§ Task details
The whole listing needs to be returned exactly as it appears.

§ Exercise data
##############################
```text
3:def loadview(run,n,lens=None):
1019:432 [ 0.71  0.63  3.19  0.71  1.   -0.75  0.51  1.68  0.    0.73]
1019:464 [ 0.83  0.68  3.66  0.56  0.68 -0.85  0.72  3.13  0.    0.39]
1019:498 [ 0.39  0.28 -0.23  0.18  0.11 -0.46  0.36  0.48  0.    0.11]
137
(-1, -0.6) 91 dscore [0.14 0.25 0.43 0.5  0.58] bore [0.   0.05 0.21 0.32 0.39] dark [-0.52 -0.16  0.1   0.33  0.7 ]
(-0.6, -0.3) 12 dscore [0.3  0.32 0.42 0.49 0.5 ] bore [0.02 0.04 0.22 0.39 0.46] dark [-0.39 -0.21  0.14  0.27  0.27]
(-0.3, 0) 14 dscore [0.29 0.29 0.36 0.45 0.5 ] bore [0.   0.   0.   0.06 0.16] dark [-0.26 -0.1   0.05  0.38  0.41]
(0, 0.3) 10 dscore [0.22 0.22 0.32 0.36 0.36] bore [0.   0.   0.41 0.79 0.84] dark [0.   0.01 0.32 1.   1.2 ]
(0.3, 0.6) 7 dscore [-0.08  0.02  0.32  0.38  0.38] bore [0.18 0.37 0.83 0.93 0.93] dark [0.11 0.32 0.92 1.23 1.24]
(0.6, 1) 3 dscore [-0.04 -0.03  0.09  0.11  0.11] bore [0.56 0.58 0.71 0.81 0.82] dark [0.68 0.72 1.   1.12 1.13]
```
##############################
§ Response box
```text
3:def loadview(run,n,lens=None):
1019:432 [ 0.71  0.63  3.19  0.71  1.   -0.75  0.51  1.68  0.    0.73]
1019:464 [ 0.83  0.68  3.66  0.56  0.68 -0.85  0.72  3.13  0.    0.39]
1019:498 [ 0.39  0.28 -0.23  0.18  0.11 -0.46  0.36  0.48  0.    0.11]
137
(-1, -0.6) 91 dscore [0.14 0.25 0.43 0.5  0.58] bore [0.   0.05 0.21 0.32 0.39] dark [-0.52 -0.16  0.1   0.33  0.7 ]
(-0.6, -0.3) 12 dscore [0.3  0.32 0.42 0.49 0.5 ] bore [0.02 0.04 0.22 0.39 0.46] dark [-0.39 -0.21  0.14  0.27  0.27]
(-0.3, 0) 14 dscore [0.29 0.29 0.36 0.45 0.5 ] bore [0.   0.   0.   0.06 0.16] dark [-0.26 -0.1   0.05  0.38  0.41]
(0, 0.3) 10 dscore [0.22 0.22 0.32 0.36 0.36] bore [0.   0.   0.41 0.79 0.84] dark [0.   0.01 0.32 1.   1.2 ]
(0.3, 0.6) 7 dscore [-0.08  0.02  0.32  0.38  0.38] bore [0.18 0.37 0.83 0.93 0.93] dark [0.11 0.32 0.92 1.23 1.24]
(0.6, 1) 3 dscore [-0.04 -0.03  0.09  0.11  0.11] bore [0.56 0.58 0.71 0.81 0.82] dark [0.68 0.72 1.   1.12 1.13]
```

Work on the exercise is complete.